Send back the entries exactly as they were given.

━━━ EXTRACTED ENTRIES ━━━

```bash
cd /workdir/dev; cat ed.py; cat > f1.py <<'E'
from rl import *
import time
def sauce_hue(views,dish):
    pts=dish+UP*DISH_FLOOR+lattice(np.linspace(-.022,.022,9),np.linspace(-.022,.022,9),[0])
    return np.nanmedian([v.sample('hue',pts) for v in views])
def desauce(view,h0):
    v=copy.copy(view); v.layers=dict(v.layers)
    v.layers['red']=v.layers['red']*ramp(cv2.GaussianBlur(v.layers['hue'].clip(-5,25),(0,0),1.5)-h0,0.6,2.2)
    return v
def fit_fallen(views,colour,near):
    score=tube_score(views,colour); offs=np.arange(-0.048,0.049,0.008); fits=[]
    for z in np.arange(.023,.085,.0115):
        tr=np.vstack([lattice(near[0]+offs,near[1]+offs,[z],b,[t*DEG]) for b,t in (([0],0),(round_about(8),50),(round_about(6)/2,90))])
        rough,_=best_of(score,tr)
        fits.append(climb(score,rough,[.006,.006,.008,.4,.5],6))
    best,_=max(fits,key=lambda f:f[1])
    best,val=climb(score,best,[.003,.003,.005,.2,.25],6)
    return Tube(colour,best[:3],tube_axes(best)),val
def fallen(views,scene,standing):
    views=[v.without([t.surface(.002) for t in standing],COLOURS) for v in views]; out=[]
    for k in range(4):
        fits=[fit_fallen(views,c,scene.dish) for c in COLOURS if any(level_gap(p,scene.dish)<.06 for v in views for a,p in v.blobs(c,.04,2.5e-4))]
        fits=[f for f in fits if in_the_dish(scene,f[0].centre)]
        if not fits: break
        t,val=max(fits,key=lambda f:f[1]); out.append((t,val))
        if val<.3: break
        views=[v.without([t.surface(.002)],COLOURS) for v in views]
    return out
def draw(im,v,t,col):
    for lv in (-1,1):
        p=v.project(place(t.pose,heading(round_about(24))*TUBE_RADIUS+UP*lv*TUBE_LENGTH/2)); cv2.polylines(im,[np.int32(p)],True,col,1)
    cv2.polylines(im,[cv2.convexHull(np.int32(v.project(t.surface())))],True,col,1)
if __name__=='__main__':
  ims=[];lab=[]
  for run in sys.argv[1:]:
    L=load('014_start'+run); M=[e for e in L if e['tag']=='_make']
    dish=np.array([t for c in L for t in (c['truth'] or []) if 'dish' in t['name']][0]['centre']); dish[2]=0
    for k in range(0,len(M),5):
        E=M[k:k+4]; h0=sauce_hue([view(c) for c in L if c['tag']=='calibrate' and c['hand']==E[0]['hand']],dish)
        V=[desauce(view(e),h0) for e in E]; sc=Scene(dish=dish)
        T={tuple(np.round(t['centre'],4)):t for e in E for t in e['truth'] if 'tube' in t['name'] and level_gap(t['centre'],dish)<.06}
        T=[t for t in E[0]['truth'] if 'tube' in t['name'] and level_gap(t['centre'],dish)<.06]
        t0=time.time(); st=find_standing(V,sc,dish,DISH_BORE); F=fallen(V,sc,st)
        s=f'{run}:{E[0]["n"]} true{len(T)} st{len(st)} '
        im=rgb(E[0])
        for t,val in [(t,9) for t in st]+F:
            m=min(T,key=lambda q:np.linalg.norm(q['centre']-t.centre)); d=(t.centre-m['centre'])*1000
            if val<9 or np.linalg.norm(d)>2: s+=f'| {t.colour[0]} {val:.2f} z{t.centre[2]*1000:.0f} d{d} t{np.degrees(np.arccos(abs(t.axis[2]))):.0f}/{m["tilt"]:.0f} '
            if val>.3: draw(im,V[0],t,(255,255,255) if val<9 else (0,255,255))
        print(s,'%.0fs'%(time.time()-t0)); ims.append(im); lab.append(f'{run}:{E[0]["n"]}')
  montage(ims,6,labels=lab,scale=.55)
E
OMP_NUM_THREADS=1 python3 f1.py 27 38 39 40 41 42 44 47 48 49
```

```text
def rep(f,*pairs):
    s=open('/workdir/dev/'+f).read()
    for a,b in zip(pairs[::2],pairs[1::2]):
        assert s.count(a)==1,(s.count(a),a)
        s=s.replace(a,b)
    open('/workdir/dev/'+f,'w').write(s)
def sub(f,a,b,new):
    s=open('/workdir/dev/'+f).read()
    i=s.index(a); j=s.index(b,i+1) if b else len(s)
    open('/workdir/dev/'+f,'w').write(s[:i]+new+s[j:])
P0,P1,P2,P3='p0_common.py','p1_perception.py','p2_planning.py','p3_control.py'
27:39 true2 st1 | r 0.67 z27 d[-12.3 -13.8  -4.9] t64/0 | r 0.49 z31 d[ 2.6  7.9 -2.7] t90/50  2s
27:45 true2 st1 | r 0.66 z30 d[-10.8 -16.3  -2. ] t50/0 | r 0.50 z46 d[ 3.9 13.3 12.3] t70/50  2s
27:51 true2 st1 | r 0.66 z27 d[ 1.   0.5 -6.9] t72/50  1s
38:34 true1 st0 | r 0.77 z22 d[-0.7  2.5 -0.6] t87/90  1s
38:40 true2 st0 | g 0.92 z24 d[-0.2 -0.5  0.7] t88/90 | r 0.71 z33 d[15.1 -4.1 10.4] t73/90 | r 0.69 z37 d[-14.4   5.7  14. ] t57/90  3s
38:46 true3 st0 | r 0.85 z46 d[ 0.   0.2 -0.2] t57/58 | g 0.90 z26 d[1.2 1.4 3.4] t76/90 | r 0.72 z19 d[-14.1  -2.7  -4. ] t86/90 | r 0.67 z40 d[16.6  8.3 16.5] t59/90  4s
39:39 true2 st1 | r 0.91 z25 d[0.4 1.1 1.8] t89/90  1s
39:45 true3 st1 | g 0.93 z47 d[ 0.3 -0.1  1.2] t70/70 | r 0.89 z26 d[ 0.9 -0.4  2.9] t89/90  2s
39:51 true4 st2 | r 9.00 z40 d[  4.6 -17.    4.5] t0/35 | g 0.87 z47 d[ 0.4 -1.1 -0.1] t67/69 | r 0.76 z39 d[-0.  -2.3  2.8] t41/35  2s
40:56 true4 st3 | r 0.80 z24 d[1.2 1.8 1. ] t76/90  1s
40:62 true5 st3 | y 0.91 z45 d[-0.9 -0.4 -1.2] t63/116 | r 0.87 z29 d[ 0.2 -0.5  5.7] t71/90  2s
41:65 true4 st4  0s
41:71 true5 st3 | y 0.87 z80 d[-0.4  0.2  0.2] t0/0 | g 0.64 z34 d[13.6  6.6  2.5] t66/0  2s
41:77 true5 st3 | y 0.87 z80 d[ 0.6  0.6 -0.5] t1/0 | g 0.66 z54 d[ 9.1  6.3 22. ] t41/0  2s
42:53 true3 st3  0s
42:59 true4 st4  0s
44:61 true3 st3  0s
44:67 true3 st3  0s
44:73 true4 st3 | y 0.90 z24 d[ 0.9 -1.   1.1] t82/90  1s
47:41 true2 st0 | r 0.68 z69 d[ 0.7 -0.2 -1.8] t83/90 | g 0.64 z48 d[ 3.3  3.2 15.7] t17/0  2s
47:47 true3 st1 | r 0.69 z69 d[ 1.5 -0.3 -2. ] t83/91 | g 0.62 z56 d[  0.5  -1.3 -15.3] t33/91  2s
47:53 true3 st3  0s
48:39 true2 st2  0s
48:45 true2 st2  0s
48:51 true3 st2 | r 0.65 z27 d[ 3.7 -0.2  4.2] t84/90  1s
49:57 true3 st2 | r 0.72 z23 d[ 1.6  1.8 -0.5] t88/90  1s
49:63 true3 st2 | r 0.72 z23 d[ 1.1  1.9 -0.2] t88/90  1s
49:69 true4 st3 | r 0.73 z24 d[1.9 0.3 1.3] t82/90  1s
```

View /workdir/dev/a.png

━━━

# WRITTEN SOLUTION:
```bash
cd /workdir/dev; cat ed.py; cat > f1.py <<'E'
from rl import *
import time
def sauce_hue(views,dish):
    pts=dish+UP*DISH_FLOOR+lattice(np.linspace(-.022,.022,9),np.linspace(-.022,.022,9),[0])
    return np.nanmedian([v.sample('hue',pts) for v in views])
def desauce(view,h0):
    v=copy.copy(view); v.layers=dict(v.layers)
    v.layers['red']=v.layers['red']*ramp(cv2.GaussianBlur(v.layers['hue'].clip(-5,25),(0,0),1.5)-h0,0.6,2.2)
    return v
def fit_fallen(views,colour,near):
    score=tube_score(views,colour); offs=np.arange(-0.048,0.049,0.008); fits=[]
    for z in np.arange(.023,.085,.0115):
        tr=np.vstack([lattice(near[0]+offs,near[1]+offs,[z],b,[t*DEG]) for b,t in (([0],0),(round_about(8),50),(round_about(6)/2,90))])
        rough,_=best_of(score,tr)
        fits.append(climb(score,rough,[.006,.006,.008,.4,.5],6))
    best,_=max(fits,key=lambda f:f[1])
    best,val=climb(score,best,[.003,.003,.005,.2,.25],6)
    return Tube(colour,best[:3],tube_axes(best)),val
def fallen(views,scene,standing):
    views=[v.without([t.surface(.002) for t in standing],COLOURS) for v in views]; out=[]
    for k in range(4):
        fits=[fit_fallen(views,c,scene.dish) for c in COLOURS if any(level_gap(p,scene.dish)<.06 for v in views for a,p in v.blobs(c,.04,2.5e-4))]
        fits=[f for f in fits if in_the_dish(scene,f[0].centre)]
        if not fits: break
        t,val=max(fits,key=lambda f:f[1]); out.append((t,val))
        if val<.3: break
        views=[v.without([t.surface(.002)],COLOURS) for v in views]
    return out
def draw(im,v,t,col):
    for lv in (-1,1):
        p=v.project(place(t.pose,heading(round_about(24))*TUBE_RADIUS+UP*lv*TUBE_LENGTH/2)); cv2.polylines(im,[np.int32(p)],True,col,1)
    cv2.polylines(im,[cv2.convexHull(np.int32(v.project(t.surface())))],True,col,1)
if __name__=='__main__':
  ims=[];lab=[]
  for run in sys.argv[1:]:
    L=load('014_start'+run); M=[e for e in L if e['tag']=='_make']
    dish=np.array([t for c in L for t in (c['truth'] or []) if 'dish' in t['name']][0]['centre']); dish[2]=0
    for k in range(0,len(M),5):
        E=M[k:k+4]; h0=sauce_hue([view(c) for c in L if c['tag']=='calibrate' and c['hand']==E[0]['hand']],dish)
        V=[desauce(view(e),h0) for e in E]; sc=Scene(dish=dish)
        T={tuple(np.round(t['centre'],4)):t for e in E for t in e['truth'] if 'tube' in t['name'] and level_gap(t['centre'],dish)<.06}
        T=[t for t in E[0]['truth'] if 'tube' in t['name'] and level_gap(t['centre'],dish)<.06]
        t0=time.time(); st=find_standing(V,sc,dish,DISH_BORE); F=fallen(V,sc,st)
        s=f'{run}:{E[0]["n"]} true{len(T)} st{len(st)} '
        im=rgb(E[0])
        for t,val in [(t,9) for t in st]+F:
            m=min(T,key=lambda q:np.linalg.norm(q['centre']-t.centre)); d=(t.centre-m['centre'])*1000
            if val<9 or np.linalg.norm(d)>2: s+=f'| {t.colour[0]} {val:.2f} z{t.centre[2]*1000:.0f} d{d} t{np.degrees(np.arccos(abs(t.axis[2]))):.0f}/{m["tilt"]:.0f} '
            if val>.3: draw(im,V[0],t,(255,255,255) if val<9 else (0,255,255))
        print(s,'%.0fs'%(time.time()-t0)); ims.append(im); lab.append(f'{run}:{E[0]["n"]}')
  montage(ims,6,labels=lab,scale=.55)
E
OMP_NUM_THREADS=1 python3 f1.py 27 38 39 40 41 42 44 47 48 49
```

```text
def rep(f,*pairs):
    s=open('/workdir/dev/'+f).read()
    for a,b in zip(pairs[::2],pairs[1::2]):
        assert s.count(a)==1,(s.count(a),a)
        s=s.replace(a,b)
    open('/workdir/dev/'+f,'w').write(s)
def sub(f,a,b,new):
    s=open('/workdir/dev/'+f).read()
    i=s.index(a); j=s.index(b,i+1) if b else len(s)
    open('/workdir/dev/'+f,'w').write(s[:i]+new+s[j:])
P0,P1,P2,P3='p0_common.py','p1_perception.py','p2_planning.py','p3_control.py'
27:39 true2 st1 | r 0.67 z27 d[-12.3 -13.8  -4.9] t64/0 | r 0.49 z31 d[ 2.6  7.9 -2.7] t90/50  2s
27:45 true2 st1 | r 0.66 z30 d[-10.8 -16.3  -2. ] t50/0 | r 0.50 z46 d[ 3.9 13.3 12.3] t70/50  2s
27:51 true2 st1 | r 0.66 z27 d[ 1.   0.5 -6.9] t72/50  1s
38:34 true1 st0 | r 0.77 z22 d[-0.7  2.5 -0.6] t87/90  1s
38:40 true2 st0 | g 0.92 z24 d[-0.2 -0.5  0.7] t88/90 | r 0.71 z33 d[15.1 -4.1 10.4] t73/90 | r 0.69 z37 d[-14.4   5.7  14. ] t57/90  3s
38:46 true3 st0 | r 0.85 z46 d[ 0.   0.2 -0.2] t57/58 | g 0.90 z26 d[1.2 1.4 3.4] t76/90 | r 0.72 z19 d[-14.1  -2.7  -4. ] t86/90 | r 0.67 z40 d[16.6  8.3 16.5] t59/90  4s
39:39 true2 st1 | r 0.91 z25 d[0.4 1.1 1.8] t89/90  1s
39:45 true3 st1 | g 0.93 z47 d[ 0.3 -0.1  1.2] t70/70 | r 0.89 z26 d[ 0.9 -0.4  2.9] t89/90  2s
39:51 true4 st2 | r 9.00 z40 d[  4.6 -17.    4.5] t0/35 | g 0.87 z47 d[ 0.4 -1.1 -0.1] t67/69 | r 0.76 z39 d[-0.  -2.3  2.8] t41/35  2s
40:56 true4 st3 | r 0.80 z24 d[1.2 1.8 1. ] t76/90  1s
40:62 true5 st3 | y 0.91 z45 d[-0.9 -0.4 -1.2] t63/116 | r 0.87 z29 d[ 0.2 -0.5  5.7] t71/90  2s
41:65 true4 st4  0s
41:71 true5 st3 | y 0.87 z80 d[-0.4  0.2  0.2] t0/0 | g 0.64 z34 d[13.6  6.6  2.5] t66/0  2s
41:77 true5 st3 | y 0.87 z80 d[ 0.6  0.6 -0.5] t1/0 | g 0.66 z54 d[ 9.1  6.3 22. ] t41/0  2s
42:53 true3 st3  0s
42:59 true4 st4  0s
44:61 true3 st3  0s
44:67 true3 st3  0s
44:73 true4 st3 | y 0.90 z24 d[ 0.9 -1.   1.1] t82/90  1s
47:41 true2 st0 | r 0.68 z69 d[ 0.7 -0.2 -1.8] t83/90 | g 0.64 z48 d[ 3.3  3.2 15.7] t17/0  2s
47:47 true3 st1 | r 0.69 z69 d[ 1.5 -0.3 -2. ] t83/91 | g 0.62 z56 d[  0.5  -1.3 -15.3] t33/91  2s
47:53 true3 st3  0s
48:39 true2 st2  0s
48:45 true2 st2  0s
48:51 true3 st2 | r 0.65 z27 d[ 3.7 -0.2  4.2] t84/90  1s
49:57 true3 st2 | r 0.72 z23 d[ 1.6  1.8 -0.5] t88/90  1s
49:63 true3 st2 | r 0.72 z23 d[ 1.1  1.9 -0.2] t88/90  1s
49:69 true4 st3 | r 0.73 z24 d[1.9 0.3 1.3] t82/90  1s
```

View /workdir/dev/a.png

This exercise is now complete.